Nifty Walls Remain Just Around The Corner

What would you think of a building material that could go into nearly every new building and many remodels invisibly, indistinguishably replacing a material that currently goes into nearly all of them, and reduce heating and cooling demand for possible energy savings of 30% in most temperate climates?

And how frustrating would it be if this product had been in use in Europe for twelve years, and in place in demo houses in the US for a year, and still wasn’t on the market?

I’m talking about phase-change sheetrock. The second-largest U.S. gypsum wallboard manufacturer, National Gypsum, makes it under the name ThermalCORE and started showing it off at expositions in 2009. They gave it a nice Web page, which says, “Although not commercially available, ThermalCORE is being field tested….”

Via Phase Change Energy Solutions

Chart prepared for BioPCMat, but principle is the same for sheetrock. (image via Phase Change Energy Solutions)

This is ordinary-looking half-inch gypsum sheetrock, sheathed in fiberglass rather than paper, with tiny beads of acrylic-coated paraffin mixed in with the gypsum crystals. Different melting points may be ideal for different climates and applications, but current ThermalCORE uses a 73 F. melting point. (Of the paraffin, not the panel as a whole.) As temperature rises past 73 degrees, the wax melts, and that change of phase (i.e., from solid to liquid) consumes heat, turning into “latent heat.” That means that the sheetrock gets cooler, and cools the air next to it, but will inevitably do the opposite—will warm up and give off exactly the same amount of heat it consumed—when things cool off again and the wax turns solid.

In this way your half-inch of sheetrock performs basically the same “thermal mass” temperature-moderating service as a five-inch brick wall. Without a single moving part, it cools your house as it’s getting hot, and warms it as it’s getting cold.

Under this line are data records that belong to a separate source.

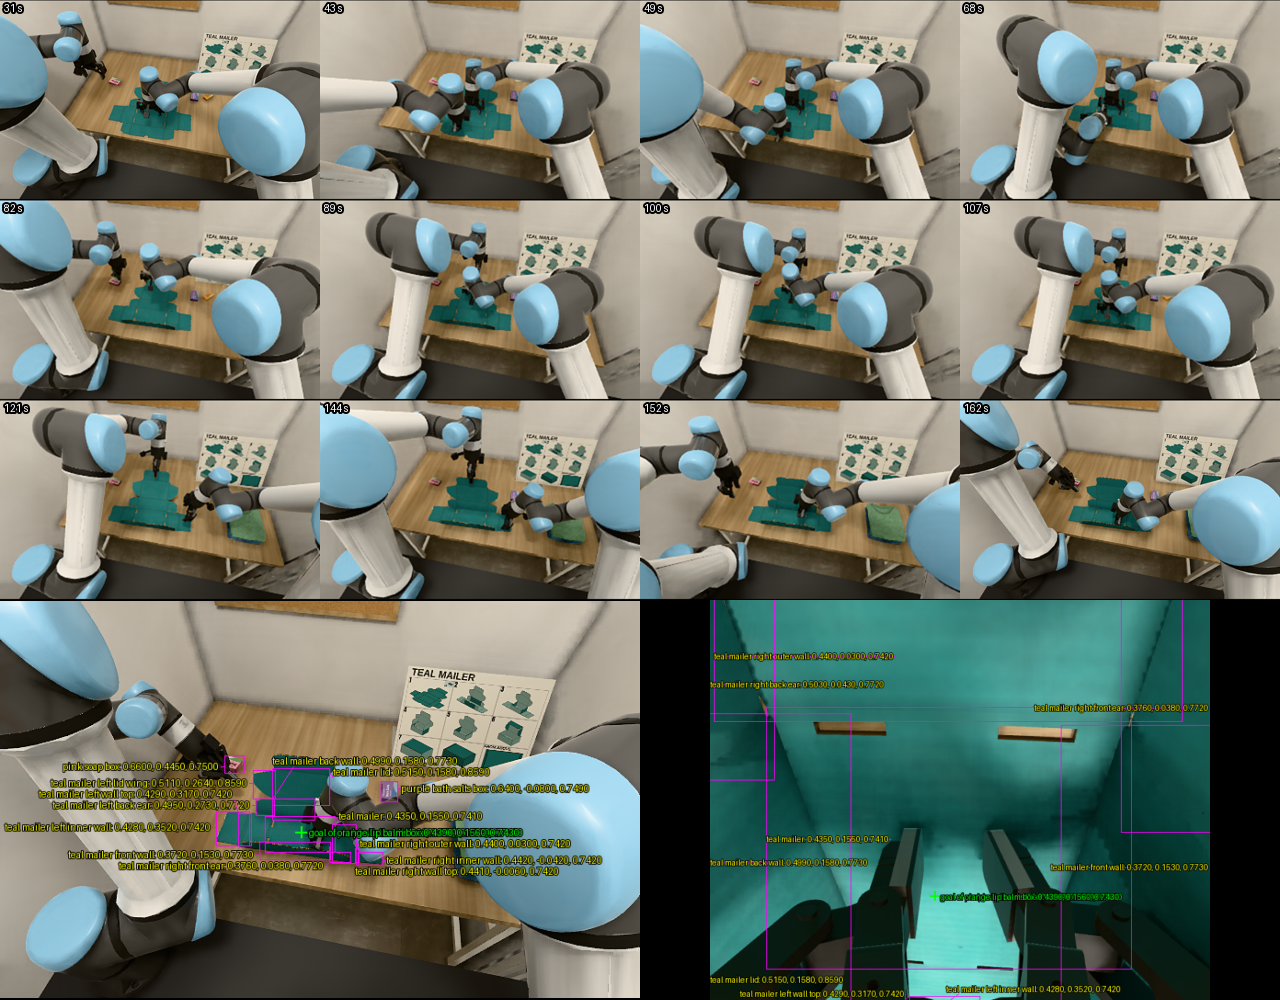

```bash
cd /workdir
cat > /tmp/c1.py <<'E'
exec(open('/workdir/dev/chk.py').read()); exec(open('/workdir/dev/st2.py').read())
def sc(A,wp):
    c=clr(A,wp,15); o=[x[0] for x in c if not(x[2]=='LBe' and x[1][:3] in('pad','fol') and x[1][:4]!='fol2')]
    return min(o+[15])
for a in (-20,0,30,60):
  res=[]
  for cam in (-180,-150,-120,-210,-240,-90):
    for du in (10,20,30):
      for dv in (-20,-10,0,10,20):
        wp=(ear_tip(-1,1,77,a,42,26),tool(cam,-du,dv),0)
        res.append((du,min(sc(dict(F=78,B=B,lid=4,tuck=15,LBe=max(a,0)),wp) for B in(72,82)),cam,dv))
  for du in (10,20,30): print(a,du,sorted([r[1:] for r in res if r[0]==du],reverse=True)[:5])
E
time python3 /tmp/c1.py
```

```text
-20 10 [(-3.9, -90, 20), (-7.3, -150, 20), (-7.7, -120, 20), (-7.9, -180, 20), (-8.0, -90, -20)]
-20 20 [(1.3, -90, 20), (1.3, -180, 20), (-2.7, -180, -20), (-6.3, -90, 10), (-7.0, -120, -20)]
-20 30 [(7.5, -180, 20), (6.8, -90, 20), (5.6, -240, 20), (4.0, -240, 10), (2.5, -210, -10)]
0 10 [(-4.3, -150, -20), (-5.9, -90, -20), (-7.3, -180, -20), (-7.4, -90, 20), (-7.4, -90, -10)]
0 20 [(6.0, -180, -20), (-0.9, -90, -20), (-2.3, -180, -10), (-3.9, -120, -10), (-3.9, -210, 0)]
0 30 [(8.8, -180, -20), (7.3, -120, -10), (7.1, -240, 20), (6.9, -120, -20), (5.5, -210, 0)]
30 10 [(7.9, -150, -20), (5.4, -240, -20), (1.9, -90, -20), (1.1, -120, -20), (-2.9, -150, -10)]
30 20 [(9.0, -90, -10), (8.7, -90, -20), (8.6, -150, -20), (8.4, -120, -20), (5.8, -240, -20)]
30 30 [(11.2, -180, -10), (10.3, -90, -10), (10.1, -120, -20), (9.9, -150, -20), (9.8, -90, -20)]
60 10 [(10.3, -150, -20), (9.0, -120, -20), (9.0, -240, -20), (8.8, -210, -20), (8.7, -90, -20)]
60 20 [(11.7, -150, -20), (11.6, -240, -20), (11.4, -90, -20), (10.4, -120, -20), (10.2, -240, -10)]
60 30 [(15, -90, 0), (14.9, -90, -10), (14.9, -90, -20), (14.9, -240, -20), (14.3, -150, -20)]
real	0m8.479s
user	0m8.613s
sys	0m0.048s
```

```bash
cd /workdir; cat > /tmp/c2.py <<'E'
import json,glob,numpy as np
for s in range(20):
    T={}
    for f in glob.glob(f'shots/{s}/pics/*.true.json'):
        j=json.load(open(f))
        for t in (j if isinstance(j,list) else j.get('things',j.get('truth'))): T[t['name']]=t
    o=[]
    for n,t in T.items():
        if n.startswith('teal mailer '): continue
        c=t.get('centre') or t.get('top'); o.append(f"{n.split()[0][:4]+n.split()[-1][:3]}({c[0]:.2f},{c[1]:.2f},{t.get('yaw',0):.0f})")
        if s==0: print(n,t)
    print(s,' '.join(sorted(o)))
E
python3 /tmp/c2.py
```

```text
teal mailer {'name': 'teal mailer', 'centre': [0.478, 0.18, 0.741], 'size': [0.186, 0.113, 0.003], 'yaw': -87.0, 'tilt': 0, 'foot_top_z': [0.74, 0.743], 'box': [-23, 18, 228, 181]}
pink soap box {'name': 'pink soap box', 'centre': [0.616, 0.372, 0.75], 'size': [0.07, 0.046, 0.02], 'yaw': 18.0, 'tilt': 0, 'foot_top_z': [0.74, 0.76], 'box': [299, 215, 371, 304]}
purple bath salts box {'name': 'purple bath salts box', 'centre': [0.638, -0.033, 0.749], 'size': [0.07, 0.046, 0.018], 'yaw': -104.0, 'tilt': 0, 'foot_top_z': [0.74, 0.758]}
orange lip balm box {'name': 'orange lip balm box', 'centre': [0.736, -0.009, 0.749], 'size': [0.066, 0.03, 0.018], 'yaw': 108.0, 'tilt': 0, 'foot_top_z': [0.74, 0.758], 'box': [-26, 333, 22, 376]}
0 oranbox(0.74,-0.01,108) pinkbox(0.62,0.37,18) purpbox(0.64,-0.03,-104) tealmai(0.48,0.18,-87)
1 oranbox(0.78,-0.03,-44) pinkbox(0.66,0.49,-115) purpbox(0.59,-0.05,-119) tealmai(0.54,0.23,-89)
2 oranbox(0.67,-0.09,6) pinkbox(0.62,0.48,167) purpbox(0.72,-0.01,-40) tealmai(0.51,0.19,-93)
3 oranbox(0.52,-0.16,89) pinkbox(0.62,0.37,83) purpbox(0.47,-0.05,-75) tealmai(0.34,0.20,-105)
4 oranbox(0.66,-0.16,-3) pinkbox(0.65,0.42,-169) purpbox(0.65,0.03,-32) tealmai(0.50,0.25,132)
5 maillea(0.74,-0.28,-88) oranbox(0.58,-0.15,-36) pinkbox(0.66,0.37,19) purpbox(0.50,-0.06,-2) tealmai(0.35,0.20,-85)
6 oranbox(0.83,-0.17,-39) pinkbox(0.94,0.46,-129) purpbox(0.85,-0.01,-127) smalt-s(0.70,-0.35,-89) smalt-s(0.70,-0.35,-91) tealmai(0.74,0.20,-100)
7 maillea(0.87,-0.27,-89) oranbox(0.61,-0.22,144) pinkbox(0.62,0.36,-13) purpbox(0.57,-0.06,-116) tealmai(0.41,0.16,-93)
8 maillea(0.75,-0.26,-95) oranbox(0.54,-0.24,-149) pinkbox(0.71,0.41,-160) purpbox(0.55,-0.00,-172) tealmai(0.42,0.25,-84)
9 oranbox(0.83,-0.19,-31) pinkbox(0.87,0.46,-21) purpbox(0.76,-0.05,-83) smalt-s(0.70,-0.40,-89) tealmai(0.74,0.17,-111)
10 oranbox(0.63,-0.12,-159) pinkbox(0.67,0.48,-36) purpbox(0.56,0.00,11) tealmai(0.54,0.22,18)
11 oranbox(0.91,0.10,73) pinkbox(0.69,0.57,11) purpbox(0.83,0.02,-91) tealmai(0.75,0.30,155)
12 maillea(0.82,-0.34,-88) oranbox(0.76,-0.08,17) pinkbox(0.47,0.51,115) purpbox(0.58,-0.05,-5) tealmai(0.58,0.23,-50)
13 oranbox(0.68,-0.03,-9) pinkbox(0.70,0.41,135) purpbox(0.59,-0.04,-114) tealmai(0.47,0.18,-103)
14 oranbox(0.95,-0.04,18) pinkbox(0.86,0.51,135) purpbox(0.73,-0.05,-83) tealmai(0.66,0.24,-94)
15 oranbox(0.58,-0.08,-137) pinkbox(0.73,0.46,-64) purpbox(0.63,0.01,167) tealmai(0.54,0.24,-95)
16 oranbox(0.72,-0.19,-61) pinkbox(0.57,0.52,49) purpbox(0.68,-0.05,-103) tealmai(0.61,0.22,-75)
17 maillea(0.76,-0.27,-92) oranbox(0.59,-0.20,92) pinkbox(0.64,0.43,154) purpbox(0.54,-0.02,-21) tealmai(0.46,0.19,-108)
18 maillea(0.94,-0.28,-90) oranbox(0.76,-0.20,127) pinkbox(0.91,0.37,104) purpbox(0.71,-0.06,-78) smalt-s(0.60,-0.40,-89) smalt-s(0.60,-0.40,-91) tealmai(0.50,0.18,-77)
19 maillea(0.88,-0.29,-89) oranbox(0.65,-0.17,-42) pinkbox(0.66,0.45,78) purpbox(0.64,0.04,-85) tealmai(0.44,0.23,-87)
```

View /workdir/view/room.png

Note that it only works when your indoor air crosses that 73 degree mark. If it’s a heat wave in Atlanta, and the nights are so hot that nothing’s going to get your indoor air down to 72, ThermalCORE stopped helping after you passed 75 on the way up. Or if you want to save energy in your passive house in Portland by keeping your thermostat at 65 degrees, your ThermalCORE will help you with summer cooling but not so much with winter heating except on those rare sunny days. You’re stuck with the melting point of the stuff when the builder installed it. So we’d like this product not only to arrive commercially, but to be made in several different grades.

BASF has an animated graph showing potential energy savings in six different European cities, and in London (the one most similar to Portland) there were greater savings in cooling than heating needs. BASF manufactures the wax capsules (brand name Micronal) used in ThermalCORE, and several manufactures make products with it there, including a “smart” clay-based sheetrock.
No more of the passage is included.